As I’ve been traveling through “True Friend,” the latest Take Up & Read scripture study, I’ve been thinking a lot about how my views of friendship have changed throughout my life. I have a few scant memories of my earliest neighborhood friends in McHenry, Illinois – a wispy, freckled girl named Chelsea as well as visions of another freckled face framed with dark hair that belonged to a girl named Katie.
Then when I was 8, we moved to Georgia and I met Stephanie and Mari. Mari would become one of my lifelong friends; we chatted on the phone just this week and have plans for a coffee date in the next few days. Stephanie and I eventually lost touch. That happens with some friends, and that’s okay. I still cherish all the memories I have of us together, and I’ll always be thankful for her friendship. Last I heard she was living a fast-paced life as a Secret Service agent. Meanwhile, I’m back at the ranch with a house full of kids.
When I was younger, I preferred having just a few close friends. I’d hop on my bike and ride over to their homes after school. Sometimes they’d head over to my house, so we could swim in my family’s pool (and do elaborate water ballet routines to classical music blaring over a boombox; yes, I’m old).
I also spent a lot of time playing sports with my younger brother and his friends (while totally crushing over one particular neighborhood boy who would eventually give me my first kiss when I was almost a sweet 16). But some of my best “friends” were the horses I would ride and the words I would write in myriad childhood journals. I was a child who enjoyed playing with others but who also needed plenty of time to be alone with my thoughts. Both writing and horseback riding provided the retreats I needed.
Once I entered middle school and became a teenager, my circle of friends expanded. I was often the goofy friend, quick to make others laugh. Ironically, my class clown self was unleashed during a time when I was really hurting inside. The middle school years were rough for me. On certain days of the week I would ride a different school bus directly to the stable where I rode horses, and there was a group of vicious boys who would stomp their sneaker-clad feet at me and whinny mockingly calling me, “Horsy girl!” That was embarrassing enough, but there was worse name-calling as well: Boys oinking at me, someone close to me taunting me with the nickname “Miss Piggy,” and a few boys commenting on a rash that sprouted on my (hairy) legs and asking if I had leprosy. After that I wore jeans even on the hottest, Georgia days.

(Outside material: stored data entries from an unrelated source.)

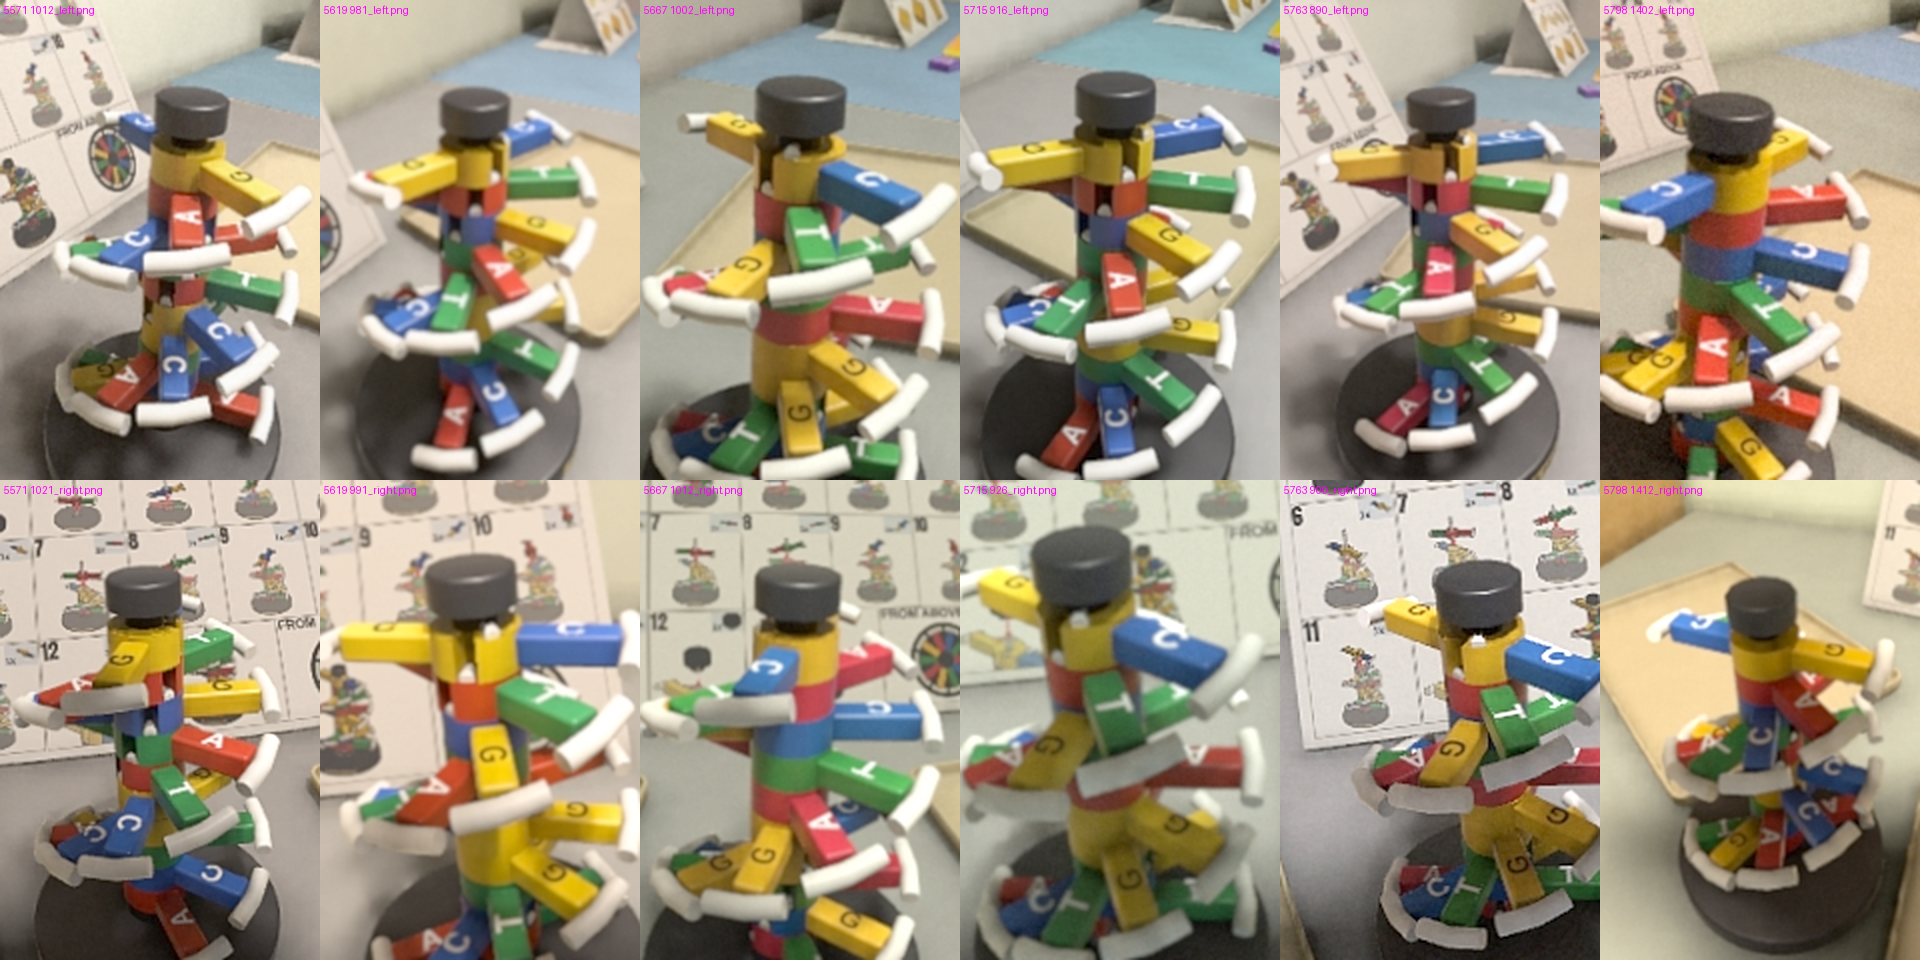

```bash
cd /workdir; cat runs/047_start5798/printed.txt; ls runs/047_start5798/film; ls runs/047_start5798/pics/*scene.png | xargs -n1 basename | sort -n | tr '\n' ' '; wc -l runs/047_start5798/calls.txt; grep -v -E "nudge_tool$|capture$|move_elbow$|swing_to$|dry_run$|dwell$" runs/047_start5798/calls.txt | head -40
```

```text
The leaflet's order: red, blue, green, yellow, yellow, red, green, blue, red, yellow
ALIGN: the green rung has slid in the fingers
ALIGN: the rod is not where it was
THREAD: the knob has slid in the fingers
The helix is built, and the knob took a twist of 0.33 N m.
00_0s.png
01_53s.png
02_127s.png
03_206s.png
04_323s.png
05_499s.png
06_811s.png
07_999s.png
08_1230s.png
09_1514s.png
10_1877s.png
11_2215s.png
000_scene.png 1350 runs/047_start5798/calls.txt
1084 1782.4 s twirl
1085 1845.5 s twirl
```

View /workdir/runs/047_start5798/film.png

Despite all this, I had loyal girlfriends. Mari and Stephanie were still around, and they were far more popular and allowed me in their inner circle. I also met Lili around this time. She was smart and impervious to the cruel social caste system of middle school. She ice skated and tried to teach me how (I once busted my chin trying to imitate one of her graceful spins). I met a lot of other girlfriends around this time, and we could keep in touch throughout high school and sporadically even as adults. I became close to a funny and popular girl in middle school, and we traded a notebook back and forth with BFFs scribbles on it. Somehow I started getting invited to dance parties although I was rarely asked to dance and would stand by, watching the pretty girls and wondering why I couldn’t be more like them and feeling stuck in a body I didn’t like.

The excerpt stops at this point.